Early infections, later stability?
For example, Canadian researcher Sylvana Côté found in a study that children who start nursery before they are two and a half years old have better health than their peers at primary school and are absent less often.
It has been known since the 1990s that children who have at least two infections in the first year of life are only half as likely to develop asthma later on as children who have not had any viral infections. It is important to note that this applies to ultimately harmless infections that are over after a few days. Children can suffer permanent damage if they contract dangerous diseases such as measles or rubella, for which immunisation recommendations exist.

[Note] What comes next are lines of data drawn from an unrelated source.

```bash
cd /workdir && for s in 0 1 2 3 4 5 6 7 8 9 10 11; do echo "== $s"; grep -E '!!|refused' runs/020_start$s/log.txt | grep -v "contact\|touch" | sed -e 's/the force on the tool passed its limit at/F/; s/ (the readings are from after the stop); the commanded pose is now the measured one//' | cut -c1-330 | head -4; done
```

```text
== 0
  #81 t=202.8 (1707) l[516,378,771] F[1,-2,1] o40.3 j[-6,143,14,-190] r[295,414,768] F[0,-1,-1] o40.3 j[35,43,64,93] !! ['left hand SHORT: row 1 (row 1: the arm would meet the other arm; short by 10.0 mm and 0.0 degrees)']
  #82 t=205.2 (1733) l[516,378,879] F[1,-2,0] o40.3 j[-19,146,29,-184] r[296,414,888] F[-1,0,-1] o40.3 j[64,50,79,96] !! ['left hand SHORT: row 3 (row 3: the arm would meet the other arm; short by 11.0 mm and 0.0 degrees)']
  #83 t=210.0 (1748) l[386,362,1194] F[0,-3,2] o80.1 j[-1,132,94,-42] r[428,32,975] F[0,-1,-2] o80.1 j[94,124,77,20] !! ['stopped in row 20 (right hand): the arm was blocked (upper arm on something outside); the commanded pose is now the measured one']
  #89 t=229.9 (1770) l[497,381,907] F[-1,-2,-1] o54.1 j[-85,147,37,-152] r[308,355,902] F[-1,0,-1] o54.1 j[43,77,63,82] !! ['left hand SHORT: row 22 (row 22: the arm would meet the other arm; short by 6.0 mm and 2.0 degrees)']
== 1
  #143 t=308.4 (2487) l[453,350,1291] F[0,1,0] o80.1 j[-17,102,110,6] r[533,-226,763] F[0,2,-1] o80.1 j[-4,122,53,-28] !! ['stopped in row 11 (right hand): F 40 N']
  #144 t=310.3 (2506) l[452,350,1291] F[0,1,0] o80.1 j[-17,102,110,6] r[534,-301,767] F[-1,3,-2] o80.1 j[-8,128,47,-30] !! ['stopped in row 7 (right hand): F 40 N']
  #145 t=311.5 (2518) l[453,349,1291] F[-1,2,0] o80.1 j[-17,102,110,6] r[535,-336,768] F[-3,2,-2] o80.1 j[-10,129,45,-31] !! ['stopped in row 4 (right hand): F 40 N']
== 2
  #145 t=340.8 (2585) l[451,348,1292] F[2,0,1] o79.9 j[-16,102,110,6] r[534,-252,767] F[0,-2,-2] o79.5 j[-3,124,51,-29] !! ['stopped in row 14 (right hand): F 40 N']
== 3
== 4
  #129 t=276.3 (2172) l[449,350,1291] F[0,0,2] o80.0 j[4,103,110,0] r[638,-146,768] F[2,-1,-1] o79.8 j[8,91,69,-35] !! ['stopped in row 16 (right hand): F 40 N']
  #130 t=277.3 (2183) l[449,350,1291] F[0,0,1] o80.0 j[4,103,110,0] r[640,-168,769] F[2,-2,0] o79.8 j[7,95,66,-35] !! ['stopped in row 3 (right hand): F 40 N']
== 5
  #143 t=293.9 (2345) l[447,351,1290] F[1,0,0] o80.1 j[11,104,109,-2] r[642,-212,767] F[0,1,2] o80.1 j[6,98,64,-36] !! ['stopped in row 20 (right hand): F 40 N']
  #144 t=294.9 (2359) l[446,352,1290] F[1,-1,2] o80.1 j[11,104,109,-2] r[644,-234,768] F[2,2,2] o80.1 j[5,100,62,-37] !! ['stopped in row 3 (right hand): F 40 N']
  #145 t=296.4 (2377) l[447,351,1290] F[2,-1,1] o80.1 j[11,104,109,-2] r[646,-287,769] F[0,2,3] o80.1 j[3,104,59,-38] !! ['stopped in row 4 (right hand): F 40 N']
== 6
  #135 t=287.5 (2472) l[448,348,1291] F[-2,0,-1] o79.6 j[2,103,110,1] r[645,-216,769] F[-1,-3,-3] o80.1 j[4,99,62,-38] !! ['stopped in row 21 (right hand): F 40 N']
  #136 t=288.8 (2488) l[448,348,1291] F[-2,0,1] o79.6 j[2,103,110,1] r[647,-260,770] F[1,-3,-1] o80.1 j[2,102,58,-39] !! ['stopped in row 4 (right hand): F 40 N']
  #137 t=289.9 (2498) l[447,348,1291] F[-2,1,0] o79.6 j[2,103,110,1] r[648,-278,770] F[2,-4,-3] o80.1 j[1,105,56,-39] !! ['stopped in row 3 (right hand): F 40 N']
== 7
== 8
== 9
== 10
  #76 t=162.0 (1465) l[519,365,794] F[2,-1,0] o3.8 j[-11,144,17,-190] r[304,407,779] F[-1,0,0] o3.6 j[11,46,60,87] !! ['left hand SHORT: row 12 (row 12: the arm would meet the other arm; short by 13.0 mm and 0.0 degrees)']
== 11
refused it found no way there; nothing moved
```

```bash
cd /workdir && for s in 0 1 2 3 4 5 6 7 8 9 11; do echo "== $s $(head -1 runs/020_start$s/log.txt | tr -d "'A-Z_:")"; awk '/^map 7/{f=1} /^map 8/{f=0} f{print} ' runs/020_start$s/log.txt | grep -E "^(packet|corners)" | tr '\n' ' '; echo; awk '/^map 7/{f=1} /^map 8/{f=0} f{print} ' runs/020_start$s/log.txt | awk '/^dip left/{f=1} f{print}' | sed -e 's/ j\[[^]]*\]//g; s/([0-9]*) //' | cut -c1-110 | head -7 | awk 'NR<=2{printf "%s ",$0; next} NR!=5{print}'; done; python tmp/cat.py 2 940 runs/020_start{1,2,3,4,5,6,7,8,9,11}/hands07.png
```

Parents also train their immune system.
The good news for parents: they also train their immune system. Unfortunately, statistics do not show how much they have to suffer in the first years of their children's lives. But in principle, parents don't feel any worse off than non-parents. Quite the opposite. Andreas Hirschi and his colleagues at the Institute of Psychology at the University of Bern found that parents are even more satisfied with their lives. They surveyed over 500 working people and found that those who took their family role more into account in their career planning reported greater satisfaction with their career and life in general.
And according to the latest research, children are also generally doing well. The state of health of their 3 to 17-year-old children is described by 94 per cent of parents as «very good» or «good». This is the result of one of the largest collections of data on children's health, the KiGGS Child and Adolescent Health Study conducted by the Berlin RKI.
What preventive measures are there?
Good health and yet a constant cold. In the end, what you already suspected remains and experts like paediatrician Temperli put it this way: «Most infections don't leave you with lifelong immunity, which unfortunately means that you will fall ill again and again.» Temperli's consolation: «The better the immune system is prepared for infections, the less likely you are to fall ill.»
So if you don't just want to sit idly by, you can also do something about it - with three common recommendations for action in advance: reduce stress, eat a balanced diet and get enough exercise.
About the author:
Into the dirt - and wash your hands!
Stress reduction, a balanced diet and regular exercise are suitable preventative measures for family health. And above all: get out with the children and into nature! Because we need the bacteria from our environment for our microbiome.
This community of beneficial bacteria lives in and on our bodies and is important for our health. From an early age, we recruit organisms from our environment. Bacteriologists believe that the more diverse they are, the more robust the community of protective companions that helps us to defend ourselves against many infections.
And yet, even the most well-trained immune system sometimes capitulates to the diversity of pathogens . Respiratory tract infections in particular cause us renewed problems every winter.
That's why regular, proper hand washing is and remains the best way to prevent mini-epidemics in the family. Normal liquid soap is perfectly adequate for this purpose, disinfectants or antibacterial soaps are not necessary.